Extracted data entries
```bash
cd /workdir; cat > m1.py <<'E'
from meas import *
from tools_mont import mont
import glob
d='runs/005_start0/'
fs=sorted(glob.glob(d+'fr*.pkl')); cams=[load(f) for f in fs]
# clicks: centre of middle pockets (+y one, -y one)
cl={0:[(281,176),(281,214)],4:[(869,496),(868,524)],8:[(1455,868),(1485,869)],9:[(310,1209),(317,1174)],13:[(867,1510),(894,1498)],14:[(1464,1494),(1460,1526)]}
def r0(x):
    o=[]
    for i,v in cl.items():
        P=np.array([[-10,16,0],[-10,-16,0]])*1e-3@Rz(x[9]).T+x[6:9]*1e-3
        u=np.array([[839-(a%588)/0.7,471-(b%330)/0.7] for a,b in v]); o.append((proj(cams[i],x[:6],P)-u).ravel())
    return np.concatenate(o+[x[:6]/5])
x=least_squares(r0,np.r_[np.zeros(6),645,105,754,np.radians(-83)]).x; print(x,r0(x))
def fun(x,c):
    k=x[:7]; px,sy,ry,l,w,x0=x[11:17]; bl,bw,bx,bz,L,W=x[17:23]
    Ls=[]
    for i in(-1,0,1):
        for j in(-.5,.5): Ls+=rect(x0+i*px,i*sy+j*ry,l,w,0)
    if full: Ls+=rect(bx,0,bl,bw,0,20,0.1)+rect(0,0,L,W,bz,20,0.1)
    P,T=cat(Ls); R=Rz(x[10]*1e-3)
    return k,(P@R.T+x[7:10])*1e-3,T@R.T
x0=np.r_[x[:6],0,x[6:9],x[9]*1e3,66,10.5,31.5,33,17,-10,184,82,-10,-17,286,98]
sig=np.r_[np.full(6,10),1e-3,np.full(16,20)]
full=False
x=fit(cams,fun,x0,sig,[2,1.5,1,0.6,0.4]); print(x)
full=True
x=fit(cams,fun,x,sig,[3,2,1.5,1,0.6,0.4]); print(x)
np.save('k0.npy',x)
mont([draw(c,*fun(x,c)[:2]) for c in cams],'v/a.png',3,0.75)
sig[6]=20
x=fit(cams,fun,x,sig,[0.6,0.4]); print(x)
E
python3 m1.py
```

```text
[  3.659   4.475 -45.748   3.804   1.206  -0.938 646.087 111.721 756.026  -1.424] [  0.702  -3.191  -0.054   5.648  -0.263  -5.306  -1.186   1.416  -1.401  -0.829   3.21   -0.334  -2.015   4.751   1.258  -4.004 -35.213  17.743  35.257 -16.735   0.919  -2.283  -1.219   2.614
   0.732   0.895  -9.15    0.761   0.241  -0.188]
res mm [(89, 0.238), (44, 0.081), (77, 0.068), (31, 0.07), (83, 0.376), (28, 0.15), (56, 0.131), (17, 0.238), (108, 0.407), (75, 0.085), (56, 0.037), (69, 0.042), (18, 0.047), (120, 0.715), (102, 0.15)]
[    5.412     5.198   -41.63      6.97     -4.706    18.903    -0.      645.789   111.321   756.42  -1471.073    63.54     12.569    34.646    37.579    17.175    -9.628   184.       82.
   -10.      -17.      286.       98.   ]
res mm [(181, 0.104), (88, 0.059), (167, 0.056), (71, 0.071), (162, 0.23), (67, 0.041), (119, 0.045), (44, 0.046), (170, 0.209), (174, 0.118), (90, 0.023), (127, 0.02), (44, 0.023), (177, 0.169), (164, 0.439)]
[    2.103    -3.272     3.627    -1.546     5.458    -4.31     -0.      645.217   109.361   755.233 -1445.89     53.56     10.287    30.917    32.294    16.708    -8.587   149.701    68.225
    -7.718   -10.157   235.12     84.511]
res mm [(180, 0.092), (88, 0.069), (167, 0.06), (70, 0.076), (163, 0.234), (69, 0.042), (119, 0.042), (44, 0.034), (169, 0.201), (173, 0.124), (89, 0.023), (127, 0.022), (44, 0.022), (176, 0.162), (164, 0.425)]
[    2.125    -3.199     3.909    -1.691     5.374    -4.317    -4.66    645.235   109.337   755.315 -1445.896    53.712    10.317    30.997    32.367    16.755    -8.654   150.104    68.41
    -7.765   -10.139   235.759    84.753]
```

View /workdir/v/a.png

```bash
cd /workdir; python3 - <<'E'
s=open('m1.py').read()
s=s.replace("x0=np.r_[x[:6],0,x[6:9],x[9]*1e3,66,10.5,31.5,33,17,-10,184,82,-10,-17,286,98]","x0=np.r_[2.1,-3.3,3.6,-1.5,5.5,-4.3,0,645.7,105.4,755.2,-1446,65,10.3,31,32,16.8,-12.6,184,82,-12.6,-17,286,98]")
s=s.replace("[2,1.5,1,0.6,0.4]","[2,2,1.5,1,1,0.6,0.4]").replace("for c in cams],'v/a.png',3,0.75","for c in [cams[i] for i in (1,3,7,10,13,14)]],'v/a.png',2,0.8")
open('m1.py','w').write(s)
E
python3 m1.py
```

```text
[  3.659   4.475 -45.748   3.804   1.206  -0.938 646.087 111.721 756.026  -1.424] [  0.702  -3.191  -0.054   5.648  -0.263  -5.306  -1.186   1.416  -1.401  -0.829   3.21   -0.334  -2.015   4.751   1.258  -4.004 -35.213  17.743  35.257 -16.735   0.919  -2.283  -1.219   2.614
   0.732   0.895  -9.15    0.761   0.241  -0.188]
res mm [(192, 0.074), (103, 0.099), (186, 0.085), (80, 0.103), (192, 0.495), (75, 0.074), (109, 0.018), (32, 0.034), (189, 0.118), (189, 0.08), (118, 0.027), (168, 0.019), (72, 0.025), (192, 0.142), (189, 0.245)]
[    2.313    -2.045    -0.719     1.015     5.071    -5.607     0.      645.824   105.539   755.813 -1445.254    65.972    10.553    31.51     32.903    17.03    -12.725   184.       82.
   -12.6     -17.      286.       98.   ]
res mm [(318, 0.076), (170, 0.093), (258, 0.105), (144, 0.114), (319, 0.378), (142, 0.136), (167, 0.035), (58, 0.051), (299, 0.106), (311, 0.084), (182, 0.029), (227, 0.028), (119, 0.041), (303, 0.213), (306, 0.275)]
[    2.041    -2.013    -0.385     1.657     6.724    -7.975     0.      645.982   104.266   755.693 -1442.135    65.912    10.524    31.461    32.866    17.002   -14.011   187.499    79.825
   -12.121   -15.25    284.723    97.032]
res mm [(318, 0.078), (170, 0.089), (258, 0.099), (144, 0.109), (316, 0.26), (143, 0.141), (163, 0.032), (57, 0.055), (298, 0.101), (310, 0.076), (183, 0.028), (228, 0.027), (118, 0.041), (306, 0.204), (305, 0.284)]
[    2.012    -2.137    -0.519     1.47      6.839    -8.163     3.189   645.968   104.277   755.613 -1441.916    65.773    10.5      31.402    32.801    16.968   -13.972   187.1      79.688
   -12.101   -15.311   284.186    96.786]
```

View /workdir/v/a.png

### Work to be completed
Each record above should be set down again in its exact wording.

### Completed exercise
```bash
cd /workdir; cat > m1.py <<'E'
from meas import *
from tools_mont import mont
import glob
d='runs/005_start0/'
fs=sorted(glob.glob(d+'fr*.pkl')); cams=[load(f) for f in fs]
# clicks: centre of middle pockets (+y one, -y one)
cl={0:[(281,176),(281,214)],4:[(869,496),(868,524)],8:[(1455,868),(1485,869)],9:[(310,1209),(317,1174)],13:[(867,1510),(894,1498)],14:[(1464,1494),(1460,1526)]}
def r0(x):
    o=[]
    for i,v in cl.items():
        P=np.array([[-10,16,0],[-10,-16,0]])*1e-3@Rz(x[9]).T+x[6:9]*1e-3
        u=np.array([[839-(a%588)/0.7,471-(b%330)/0.7] for a,b in v]); o.append((proj(cams[i],x[:6],P)-u).ravel())
    return np.concatenate(o+[x[:6]/5])
x=least_squares(r0,np.r_[np.zeros(6),645,105,754,np.radians(-83)]).x; print(x,r0(x))
def fun(x,c):
    k=x[:7]; px,sy,ry,l,w,x0=x[11:17]; bl,bw,bx,bz,L,W=x[17:23]
    Ls=[]
    for i in(-1,0,1):
        for j in(-.5,.5): Ls+=rect(x0+i*px,i*sy+j*ry,l,w,0)
    if full: Ls+=rect(bx,0,bl,bw,0,20,0.1)+rect(0,0,L,W,bz,20,0.1)
    P,T=cat(Ls); R=Rz(x[10]*1e-3)
    return k,(P@R.T+x[7:10])*1e-3,T@R.T
x0=np.r_[x[:6],0,x[6:9],x[9]*1e3,66,10.5,31.5,33,17,-10,184,82,-10,-17,286,98]
sig=np.r_[np.full(6,10),1e-3,np.full(16,20)]
full=False
x=fit(cams,fun,x0,sig,[2,1.5,1,0.6,0.4]); print(x)
full=True
x=fit(cams,fun,x,sig,[3,2,1.5,1,0.6,0.4]); print(x)
np.save('k0.npy',x)
mont([draw(c,*fun(x,c)[:2]) for c in cams],'v/a.png',3,0.75)
sig[6]=20
x=fit(cams,fun,x,sig,[0.6,0.4]); print(x)
E
python3 m1.py
```

```text
[  3.659   4.475 -45.748   3.804   1.206  -0.938 646.087 111.721 756.026  -1.424] [  0.702  -3.191  -0.054   5.648  -0.263  -5.306  -1.186   1.416  -1.401  -0.829   3.21   -0.334  -2.015   4.751   1.258  -4.004 -35.213  17.743  35.257 -16.735   0.919  -2.283  -1.219   2.614
   0.732   0.895  -9.15    0.761   0.241  -0.188]
res mm [(89, 0.238), (44, 0.081), (77, 0.068), (31, 0.07), (83, 0.376), (28, 0.15), (56, 0.131), (17, 0.238), (108, 0.407), (75, 0.085), (56, 0.037), (69, 0.042), (18, 0.047), (120, 0.715), (102, 0.15)]
[    5.412     5.198   -41.63      6.97     -4.706    18.903    -0.      645.789   111.321   756.42  -1471.073    63.54     12.569    34.646    37.579    17.175    -9.628   184.       82.
   -10.      -17.      286.       98.   ]
res mm [(181, 0.104), (88, 0.059), (167, 0.056), (71, 0.071), (162, 0.23), (67, 0.041), (119, 0.045), (44, 0.046), (170, 0.209), (174, 0.118), (90, 0.023), (127, 0.02), (44, 0.023), (177, 0.169), (164, 0.439)]
[    2.103    -3.272     3.627    -1.546     5.458    -4.31     -0.      645.217   109.361   755.233 -1445.89     53.56     10.287    30.917    32.294    16.708    -8.587   149.701    68.225
    -7.718   -10.157   235.12     84.511]
res mm [(180, 0.092), (88, 0.069), (167, 0.06), (70, 0.076), (163, 0.234), (69, 0.042), (119, 0.042), (44, 0.034), (169, 0.201), (173, 0.124), (89, 0.023), (127, 0.022), (44, 0.022), (176, 0.162), (164, 0.425)]
[    2.125    -3.199     3.909    -1.691     5.374    -4.317    -4.66    645.235   109.337   755.315 -1445.896    53.712    10.317    30.997    32.367    16.755    -8.654   150.104    68.41
    -7.765   -10.139   235.759    84.753]
```

View /workdir/v/a.png

```bash
cd /workdir; python3 - <<'E'
s=open('m1.py').read()
s=s.replace("x0=np.r_[x[:6],0,x[6:9],x[9]*1e3,66,10.5,31.5,33,17,-10,184,82,-10,-17,286,98]","x0=np.r_[2.1,-3.3,3.6,-1.5,5.5,-4.3,0,645.7,105.4,755.2,-1446,65,10.3,31,32,16.8,-12.6,184,82,-12.6,-17,286,98]")
s=s.replace("[2,1.5,1,0.6,0.4]","[2,2,1.5,1,1,0.6,0.4]").replace("for c in cams],'v/a.png',3,0.75","for c in [cams[i] for i in (1,3,7,10,13,14)]],'v/a.png',2,0.8")
open('m1.py','w').write(s)
E
python3 m1.py
```

```text
[  3.659   4.475 -45.748   3.804   1.206  -0.938 646.087 111.721 756.026  -1.424] [  0.702  -3.191  -0.054   5.648  -0.263  -5.306  -1.186   1.416  -1.401  -0.829   3.21   -0.334  -2.015   4.751   1.258  -4.004 -35.213  17.743  35.257 -16.735   0.919  -2.283  -1.219   2.614
   0.732   0.895  -9.15    0.761   0.241  -0.188]
res mm [(192, 0.074), (103, 0.099), (186, 0.085), (80, 0.103), (192, 0.495), (75, 0.074), (109, 0.018), (32, 0.034), (189, 0.118), (189, 0.08), (118, 0.027), (168, 0.019), (72, 0.025), (192, 0.142), (189, 0.245)]
[    2.313    -2.045    -0.719     1.015     5.071    -5.607     0.      645.824   105.539   755.813 -1445.254    65.972    10.553    31.51     32.903    17.03    -12.725   184.       82.
   -12.6     -17.      286.       98.   ]
res mm [(318, 0.076), (170, 0.093), (258, 0.105), (144, 0.114), (319, 0.378), (142, 0.136), (167, 0.035), (58, 0.051), (299, 0.106), (311, 0.084), (182, 0.029), (227, 0.028), (119, 0.041), (303, 0.213), (306, 0.275)]
[    2.041    -2.013    -0.385     1.657     6.724    -7.975     0.      645.982   104.266   755.693 -1442.135    65.912    10.524    31.461    32.866    17.002   -14.011   187.499    79.825
   -12.121   -15.25    284.723    97.032]
res mm [(318, 0.078), (170, 0.089), (258, 0.099), (144, 0.109), (316, 0.26), (143, 0.141), (163, 0.032), (57, 0.055), (298, 0.101), (310, 0.076), (183, 0.028), (228, 0.027), (118, 0.041), (306, 0.204), (305, 0.284)]
[    2.012    -2.137    -0.519     1.47      6.839    -8.163     3.189   645.968   104.277   755.613 -1441.916    65.773    10.5      31.402    32.801    16.968   -13.972   187.1      79.688
   -12.101   -15.311   284.186    96.786]
```

View /workdir/v/a.png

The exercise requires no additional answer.